My Rutgers-Newark colleague Frank Fischer sent me a couple of articles from the New York Times issue of November 14, 2011. They are about the bitterness of the current generation as common aspirations built up in the Postwar Era are dashed by crisis and also about the spread of the “Occupy” protests to college campuses.
All this reminds me of something I thought about quite a lot in the 1970s when I taught, among other things, American Politics and The Political Economy of American Foreign Policy at the University of York—reading William Appleman Williams’s The Tragedy of American Diplomacy, etc.
How can America adapt to the end of the frontier, ideologically, materially, politically, socially? The quasi-reality of the 17th to the 19th century, turned into myth in the 20th, was that there were empty lands (except for those pesky Indian savages), limitless natural resources, an endless supply of highly individually motivated immigrant and post-immigrant entrepreneurs and workers, and expanding markets everywhere.
This perception was compounded and spread beyond the US to Europe, Japan and elsewhere by the myth of the Post- World War II generation and the 1950s, which even Robert Reich succumbs to in his book Supercapitalism.
In a globalizing world, however, that is clearly no longer true.
In the 21st century, national governments are too small to provide the kind of public goods (international? transnational? global?) that are necessary to make things work, opening the way for transnationally organized cartels, lobbies, markets, mafias, etc., to increasingly control the allocation of resources and—pace David Easton—of values.
Can a regional institution like the European Union manage this situation for the common good (re the “common good”: I was taught by Straussian Aristotelians) and provide at least some of the transnational public goods that are needed? I doubt it. Bigger, but still too small.
And “global governance” is a washout, a bunch of talking shops dominated by fragile coalitions among increasingly neutered national governments led by transnationally emasculated technocrats—as shown by the current crisis of the Euro.
Is this transnational neopluralism—as in my book Rethinking World Politics? Or neomedievalism?
Today’s first 21st century generation will have much to be bitter about. But unfortunately their own airy-fairy proposals and their assumption that existing governance processes can address these problems are also naïve. Their faith in national governments, regional institutions, and so-called “global governance” is like generals fighting the last war.
The world is very different now. James Rosenau wrote about “fragmegration”—the combination of integration and fragmentation. I’m not sure how this is going to be addressed, at least at the level of existing political structures and processes.
The main hopes in my opinion are ones of bottom-up convergence, not top-down political systems:
* creeping democratization and especially pluralization (for example, as in the Arab Spring)—i.e. the growth of the middle classes in the Aristotelian manner and their common awareness of how their situation cuts across borders,
* the dramatic reduction of interstate violence and even civil wars in the last few decades,
* the relative liberalization of ideologies and religions within this context (with Islamic and American/Southern-style Christian fundamentalism just structurally doomed backlashes),
* the inevitable spread of multiculturalism through migration, diasporization, and information and communications technology.
There might even be some progress in financial market regulation through de facto convergence among the main international financial centers (Basel III, derivatives clearing, banning proprietary trading, maybe even Tobin taxes, etc.). But that is looking rather shaky at the moment. To use Gillian Tett’s phrase, from her book Fool’s Gold, markets and financial institutions are still “dancing around the regulators.”

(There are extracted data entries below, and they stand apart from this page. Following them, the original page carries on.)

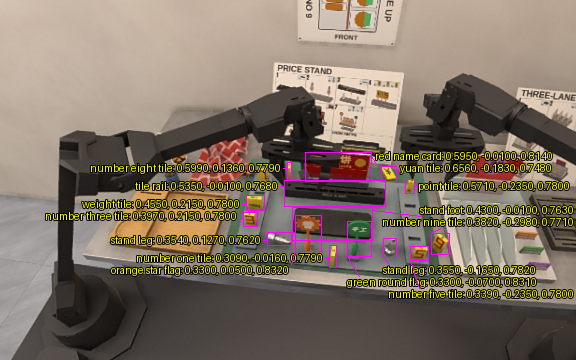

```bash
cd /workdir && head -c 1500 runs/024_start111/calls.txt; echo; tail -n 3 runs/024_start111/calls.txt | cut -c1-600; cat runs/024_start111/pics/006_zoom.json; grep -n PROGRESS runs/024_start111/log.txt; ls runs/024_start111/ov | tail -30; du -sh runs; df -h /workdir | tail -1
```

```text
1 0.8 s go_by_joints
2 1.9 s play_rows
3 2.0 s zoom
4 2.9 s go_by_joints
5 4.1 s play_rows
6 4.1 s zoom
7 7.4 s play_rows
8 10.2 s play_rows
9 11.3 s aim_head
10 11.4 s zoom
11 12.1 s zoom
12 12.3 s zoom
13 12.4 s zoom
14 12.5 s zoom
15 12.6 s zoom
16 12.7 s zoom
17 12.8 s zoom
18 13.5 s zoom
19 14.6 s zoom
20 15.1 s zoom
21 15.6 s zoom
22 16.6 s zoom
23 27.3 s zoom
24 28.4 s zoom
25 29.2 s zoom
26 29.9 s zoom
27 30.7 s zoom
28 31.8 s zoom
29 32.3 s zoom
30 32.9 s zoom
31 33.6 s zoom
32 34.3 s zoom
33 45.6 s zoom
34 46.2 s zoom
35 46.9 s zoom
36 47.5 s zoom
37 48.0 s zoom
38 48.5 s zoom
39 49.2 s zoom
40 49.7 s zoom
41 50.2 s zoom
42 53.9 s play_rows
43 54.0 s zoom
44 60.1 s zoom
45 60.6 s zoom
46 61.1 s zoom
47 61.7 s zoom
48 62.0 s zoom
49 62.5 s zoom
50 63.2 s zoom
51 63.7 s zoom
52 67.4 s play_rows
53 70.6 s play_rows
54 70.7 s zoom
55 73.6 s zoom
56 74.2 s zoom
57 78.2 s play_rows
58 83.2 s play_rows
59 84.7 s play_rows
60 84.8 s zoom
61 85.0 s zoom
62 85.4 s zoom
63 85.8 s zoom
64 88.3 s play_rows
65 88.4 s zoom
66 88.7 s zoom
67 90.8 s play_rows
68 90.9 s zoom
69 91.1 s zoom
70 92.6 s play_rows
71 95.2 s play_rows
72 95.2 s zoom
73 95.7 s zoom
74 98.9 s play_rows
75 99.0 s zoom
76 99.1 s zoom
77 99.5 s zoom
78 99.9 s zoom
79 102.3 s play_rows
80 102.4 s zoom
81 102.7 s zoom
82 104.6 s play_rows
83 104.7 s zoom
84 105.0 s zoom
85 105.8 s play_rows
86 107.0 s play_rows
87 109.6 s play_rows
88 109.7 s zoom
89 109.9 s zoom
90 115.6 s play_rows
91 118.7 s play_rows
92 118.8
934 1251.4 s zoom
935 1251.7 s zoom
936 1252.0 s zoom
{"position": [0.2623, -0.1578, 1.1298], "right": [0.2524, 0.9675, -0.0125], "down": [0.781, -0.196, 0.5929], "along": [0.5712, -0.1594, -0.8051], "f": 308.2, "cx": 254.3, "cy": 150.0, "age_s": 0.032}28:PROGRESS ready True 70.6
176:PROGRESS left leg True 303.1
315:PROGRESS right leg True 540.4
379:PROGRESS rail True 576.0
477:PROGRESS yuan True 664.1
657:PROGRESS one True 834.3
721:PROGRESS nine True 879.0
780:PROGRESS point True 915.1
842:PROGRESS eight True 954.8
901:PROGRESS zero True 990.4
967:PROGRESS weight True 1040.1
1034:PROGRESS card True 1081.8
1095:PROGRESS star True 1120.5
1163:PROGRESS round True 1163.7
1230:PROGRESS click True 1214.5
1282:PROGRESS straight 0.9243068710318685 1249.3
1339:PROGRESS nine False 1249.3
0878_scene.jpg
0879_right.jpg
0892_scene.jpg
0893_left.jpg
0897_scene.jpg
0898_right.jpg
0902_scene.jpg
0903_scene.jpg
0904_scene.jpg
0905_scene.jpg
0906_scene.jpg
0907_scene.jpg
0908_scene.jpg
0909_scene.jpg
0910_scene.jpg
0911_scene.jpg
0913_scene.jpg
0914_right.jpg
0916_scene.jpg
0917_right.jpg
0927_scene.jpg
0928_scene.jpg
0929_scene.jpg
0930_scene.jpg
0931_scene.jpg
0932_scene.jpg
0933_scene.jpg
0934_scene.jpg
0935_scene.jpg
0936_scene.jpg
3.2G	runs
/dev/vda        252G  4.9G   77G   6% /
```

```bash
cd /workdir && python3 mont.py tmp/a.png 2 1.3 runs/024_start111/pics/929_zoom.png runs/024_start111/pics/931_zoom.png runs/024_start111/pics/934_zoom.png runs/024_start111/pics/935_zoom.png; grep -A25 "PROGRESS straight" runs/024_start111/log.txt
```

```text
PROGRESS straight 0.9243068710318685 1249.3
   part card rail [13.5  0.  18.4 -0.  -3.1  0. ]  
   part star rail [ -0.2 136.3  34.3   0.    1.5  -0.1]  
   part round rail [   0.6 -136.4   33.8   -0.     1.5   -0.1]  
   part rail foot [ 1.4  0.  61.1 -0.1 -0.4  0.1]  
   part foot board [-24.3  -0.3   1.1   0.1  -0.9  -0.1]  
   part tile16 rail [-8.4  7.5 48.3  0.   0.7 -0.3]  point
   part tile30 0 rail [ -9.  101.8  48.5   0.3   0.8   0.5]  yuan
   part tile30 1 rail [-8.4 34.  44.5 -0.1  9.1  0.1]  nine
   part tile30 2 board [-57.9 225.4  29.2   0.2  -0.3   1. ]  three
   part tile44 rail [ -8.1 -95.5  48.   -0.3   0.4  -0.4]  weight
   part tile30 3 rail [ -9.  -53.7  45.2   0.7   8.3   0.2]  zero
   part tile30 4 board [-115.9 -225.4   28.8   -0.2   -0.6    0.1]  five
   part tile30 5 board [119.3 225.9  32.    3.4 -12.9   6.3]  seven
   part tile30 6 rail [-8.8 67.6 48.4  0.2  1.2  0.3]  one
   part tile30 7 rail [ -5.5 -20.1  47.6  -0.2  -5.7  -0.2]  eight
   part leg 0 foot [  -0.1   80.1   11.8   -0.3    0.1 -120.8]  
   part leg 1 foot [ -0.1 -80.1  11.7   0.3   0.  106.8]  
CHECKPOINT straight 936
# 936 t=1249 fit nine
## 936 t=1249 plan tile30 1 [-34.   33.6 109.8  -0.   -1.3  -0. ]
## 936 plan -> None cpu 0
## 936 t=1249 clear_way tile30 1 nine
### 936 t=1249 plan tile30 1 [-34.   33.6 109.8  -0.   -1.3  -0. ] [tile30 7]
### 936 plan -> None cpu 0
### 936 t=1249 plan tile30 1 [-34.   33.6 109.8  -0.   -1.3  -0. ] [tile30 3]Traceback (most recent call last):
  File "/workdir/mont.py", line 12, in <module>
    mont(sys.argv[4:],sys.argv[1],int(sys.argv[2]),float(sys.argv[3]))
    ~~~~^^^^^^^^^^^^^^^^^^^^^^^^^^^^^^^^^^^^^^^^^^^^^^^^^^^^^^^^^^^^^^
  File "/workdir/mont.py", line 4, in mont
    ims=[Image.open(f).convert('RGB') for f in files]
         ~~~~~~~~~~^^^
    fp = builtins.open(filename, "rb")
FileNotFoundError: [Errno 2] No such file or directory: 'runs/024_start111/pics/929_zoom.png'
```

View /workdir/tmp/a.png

Actually, I am cautiously optimistic on the whole, as I think there is still a lot of room for overall economic growth in the world and for the sort of bottom-up change I’ve described. But all this will be uneven and unstable—Alain Minc’s description of the New Middle Ages (1993) as “durable disorder.” A lot of “multiple equilibria,” as the economists say, no miracles, and a lot of failures—and inchoate protests—along the way.
New generations will have to feel their way in this environment through what the late anthropologist Claude Lévi-Strauss called bricolage, a word often translated colloquially from the French as “do it yourself” or “tinkering,” but in theoretical terms building up through ad hoc practices into complex social systems.
One can only hope that experience and experimentation will lead to an increasing capacity to confront and cope with these growing problems of global politics, maybe even to solve some of them.